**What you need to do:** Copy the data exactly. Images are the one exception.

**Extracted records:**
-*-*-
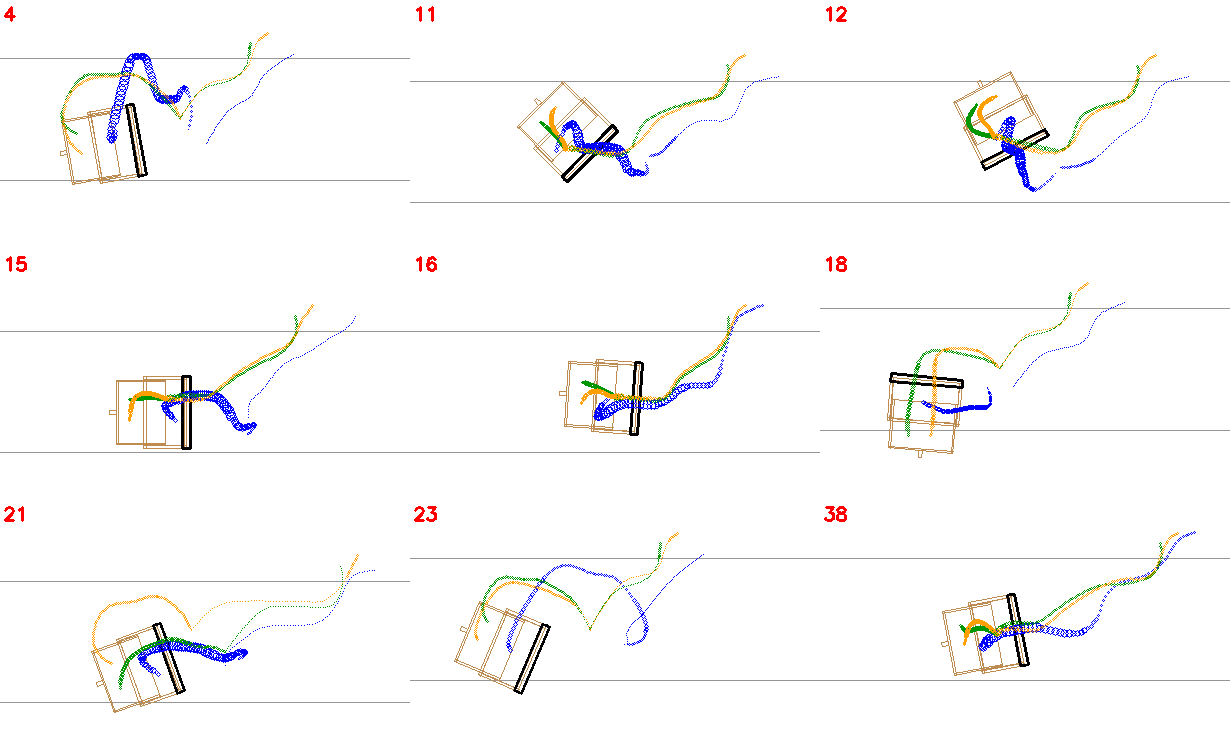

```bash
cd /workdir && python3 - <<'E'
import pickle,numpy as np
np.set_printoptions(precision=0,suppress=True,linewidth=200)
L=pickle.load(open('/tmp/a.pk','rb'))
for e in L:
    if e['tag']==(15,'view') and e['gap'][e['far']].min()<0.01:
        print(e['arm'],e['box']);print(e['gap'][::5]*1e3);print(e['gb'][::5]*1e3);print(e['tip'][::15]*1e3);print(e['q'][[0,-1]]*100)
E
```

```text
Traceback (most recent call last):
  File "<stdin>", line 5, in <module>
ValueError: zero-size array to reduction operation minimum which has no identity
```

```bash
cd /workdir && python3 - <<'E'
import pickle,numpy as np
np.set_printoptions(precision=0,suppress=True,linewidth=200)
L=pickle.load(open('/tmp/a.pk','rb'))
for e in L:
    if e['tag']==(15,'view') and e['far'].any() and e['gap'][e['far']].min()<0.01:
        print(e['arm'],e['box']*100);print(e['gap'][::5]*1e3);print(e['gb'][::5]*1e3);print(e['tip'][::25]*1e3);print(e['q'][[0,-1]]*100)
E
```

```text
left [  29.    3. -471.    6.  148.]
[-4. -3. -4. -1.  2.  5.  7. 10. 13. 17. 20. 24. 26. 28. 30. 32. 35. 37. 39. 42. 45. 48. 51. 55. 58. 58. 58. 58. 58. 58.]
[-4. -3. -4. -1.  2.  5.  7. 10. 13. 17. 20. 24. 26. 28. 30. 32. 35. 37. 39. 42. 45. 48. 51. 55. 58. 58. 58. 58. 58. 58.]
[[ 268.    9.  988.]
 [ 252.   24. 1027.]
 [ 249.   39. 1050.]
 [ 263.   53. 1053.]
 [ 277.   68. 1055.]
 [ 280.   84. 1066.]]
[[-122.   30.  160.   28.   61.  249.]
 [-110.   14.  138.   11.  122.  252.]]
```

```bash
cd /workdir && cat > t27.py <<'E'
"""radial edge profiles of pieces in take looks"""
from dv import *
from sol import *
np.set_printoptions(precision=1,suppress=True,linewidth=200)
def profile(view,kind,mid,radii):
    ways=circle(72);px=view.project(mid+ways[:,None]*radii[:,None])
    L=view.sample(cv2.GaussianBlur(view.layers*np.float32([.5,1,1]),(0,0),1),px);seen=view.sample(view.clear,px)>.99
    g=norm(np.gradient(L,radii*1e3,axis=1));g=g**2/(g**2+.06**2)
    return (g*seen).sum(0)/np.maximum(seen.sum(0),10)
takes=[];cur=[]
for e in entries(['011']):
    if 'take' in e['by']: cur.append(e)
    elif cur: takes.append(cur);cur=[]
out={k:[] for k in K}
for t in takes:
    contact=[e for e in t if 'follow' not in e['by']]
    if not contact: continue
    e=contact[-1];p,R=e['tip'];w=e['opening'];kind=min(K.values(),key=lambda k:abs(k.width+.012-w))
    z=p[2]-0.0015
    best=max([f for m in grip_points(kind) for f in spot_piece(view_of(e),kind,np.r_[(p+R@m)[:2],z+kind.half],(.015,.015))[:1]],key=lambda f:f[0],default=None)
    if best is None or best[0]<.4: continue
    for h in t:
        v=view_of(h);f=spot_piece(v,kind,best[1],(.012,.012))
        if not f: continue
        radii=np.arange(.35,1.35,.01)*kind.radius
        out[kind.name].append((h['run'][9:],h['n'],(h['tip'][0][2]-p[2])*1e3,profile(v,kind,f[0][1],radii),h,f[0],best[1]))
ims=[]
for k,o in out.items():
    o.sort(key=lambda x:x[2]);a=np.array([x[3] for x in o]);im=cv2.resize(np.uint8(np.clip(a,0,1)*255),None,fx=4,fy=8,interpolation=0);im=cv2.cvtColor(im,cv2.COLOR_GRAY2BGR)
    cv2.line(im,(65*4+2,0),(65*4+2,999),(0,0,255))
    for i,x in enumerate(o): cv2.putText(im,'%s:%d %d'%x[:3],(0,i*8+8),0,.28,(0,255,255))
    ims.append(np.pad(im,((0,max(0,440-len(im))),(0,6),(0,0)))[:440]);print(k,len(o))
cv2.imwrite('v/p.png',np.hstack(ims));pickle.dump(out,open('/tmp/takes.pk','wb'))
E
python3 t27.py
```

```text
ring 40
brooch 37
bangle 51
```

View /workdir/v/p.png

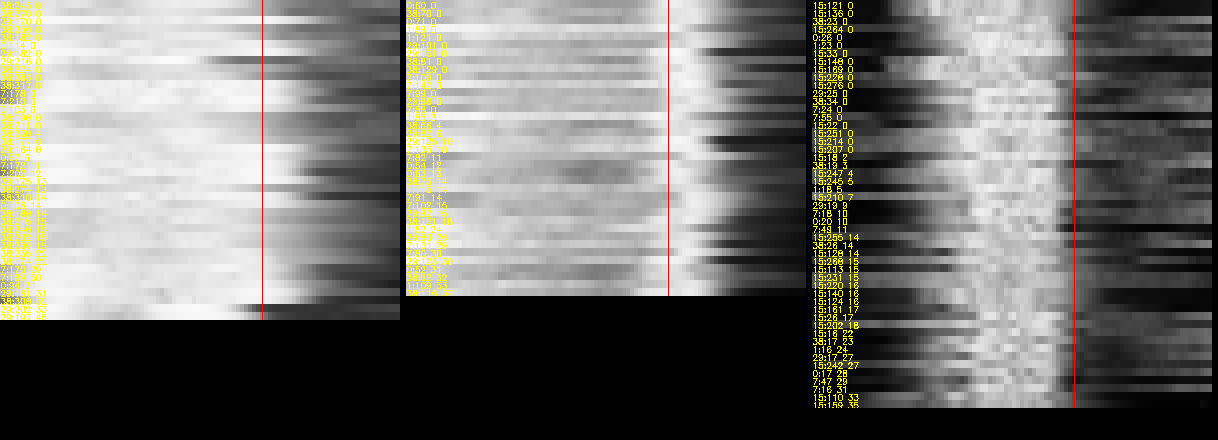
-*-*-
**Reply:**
```bash
cd /workdir && python3 - <<'E'
import pickle,numpy as np
np.set_printoptions(precision=0,suppress=True,linewidth=200)
L=pickle.load(open('/tmp/a.pk','rb'))
for e in L:
    if e['tag']==(15,'view') and e['gap'][e['far']].min()<0.01:
        print(e['arm'],e['box']);print(e['gap'][::5]*1e3);print(e['gb'][::5]*1e3);print(e['tip'][::15]*1e3);print(e['q'][[0,-1]]*100)
E
```

```text
Traceback (most recent call last):
  File "<stdin>", line 5, in <module>
ValueError: zero-size array to reduction operation minimum which has no identity
```

```bash
cd /workdir && python3 - <<'E'
import pickle,numpy as np
np.set_printoptions(precision=0,suppress=True,linewidth=200)
L=pickle.load(open('/tmp/a.pk','rb'))
for e in L:
    if e['tag']==(15,'view') and e['far'].any() and e['gap'][e['far']].min()<0.01:
        print(e['arm'],e['box']*100);print(e['gap'][::5]*1e3);print(e['gb'][::5]*1e3);print(e['tip'][::25]*1e3);print(e['q'][[0,-1]]*100)
E
```

```text
left [  29.    3. -471.    6.  148.]
[-4. -3. -4. -1.  2.  5.  7. 10. 13. 17. 20. 24. 26. 28. 30. 32. 35. 37. 39. 42. 45. 48. 51. 55. 58. 58. 58. 58. 58. 58.]
[-4. -3. -4. -1.  2.  5.  7. 10. 13. 17. 20. 24. 26. 28. 30. 32. 35. 37. 39. 42. 45. 48. 51. 55. 58. 58. 58. 58. 58. 58.]
[[ 268.    9.  988.]
 [ 252.   24. 1027.]
 [ 249.   39. 1050.]
 [ 263.   53. 1053.]
 [ 277.   68. 1055.]
 [ 280.   84. 1066.]]
[[-122.   30.  160.   28.   61.  249.]
 [-110.   14.  138.   11.  122.  252.]]
```

```bash
cd /workdir && cat > t27.py <<'E'
"""radial edge profiles of pieces in take looks"""
from dv import *
from sol import *
np.set_printoptions(precision=1,suppress=True,linewidth=200)
def profile(view,kind,mid,radii):
    ways=circle(72);px=view.project(mid+ways[:,None]*radii[:,None])
    L=view.sample(cv2.GaussianBlur(view.layers*np.float32([.5,1,1]),(0,0),1),px);seen=view.sample(view.clear,px)>.99
    g=norm(np.gradient(L,radii*1e3,axis=1));g=g**2/(g**2+.06**2)
    return (g*seen).sum(0)/np.maximum(seen.sum(0),10)
takes=[];cur=[]
for e in entries(['011']):
    if 'take' in e['by']: cur.append(e)
    elif cur: takes.append(cur);cur=[]
out={k:[] for k in K}
for t in takes:
    contact=[e for e in t if 'follow' not in e['by']]
    if not contact: continue
    e=contact[-1];p,R=e['tip'];w=e['opening'];kind=min(K.values(),key=lambda k:abs(k.width+.012-w))
    z=p[2]-0.0015
    best=max([f for m in grip_points(kind) for f in spot_piece(view_of(e),kind,np.r_[(p+R@m)[:2],z+kind.half],(.015,.015))[:1]],key=lambda f:f[0],default=None)
    if best is None or best[0]<.4: continue
    for h in t:
        v=view_of(h);f=spot_piece(v,kind,best[1],(.012,.012))
        if not f: continue
        radii=np.arange(.35,1.35,.01)*kind.radius
        out[kind.name].append((h['run'][9:],h['n'],(h['tip'][0][2]-p[2])*1e3,profile(v,kind,f[0][1],radii),h,f[0],best[1]))
ims=[]
for k,o in out.items():
    o.sort(key=lambda x:x[2]);a=np.array([x[3] for x in o]);im=cv2.resize(np.uint8(np.clip(a,0,1)*255),None,fx=4,fy=8,interpolation=0);im=cv2.cvtColor(im,cv2.COLOR_GRAY2BGR)
    cv2.line(im,(65*4+2,0),(65*4+2,999),(0,0,255))
    for i,x in enumerate(o): cv2.putText(im,'%s:%d %d'%x[:3],(0,i*8+8),0,.28,(0,255,255))
    ims.append(np.pad(im,((0,max(0,440-len(im))),(0,6),(0,0)))[:440]);print(k,len(o))
cv2.imwrite('v/p.png',np.hstack(ims));pickle.dump(out,open('/tmp/takes.pk','wb'))
E
python3 t27.py
```

```text
ring 40
brooch 37
bangle 51
```

View /workdir/v/p.png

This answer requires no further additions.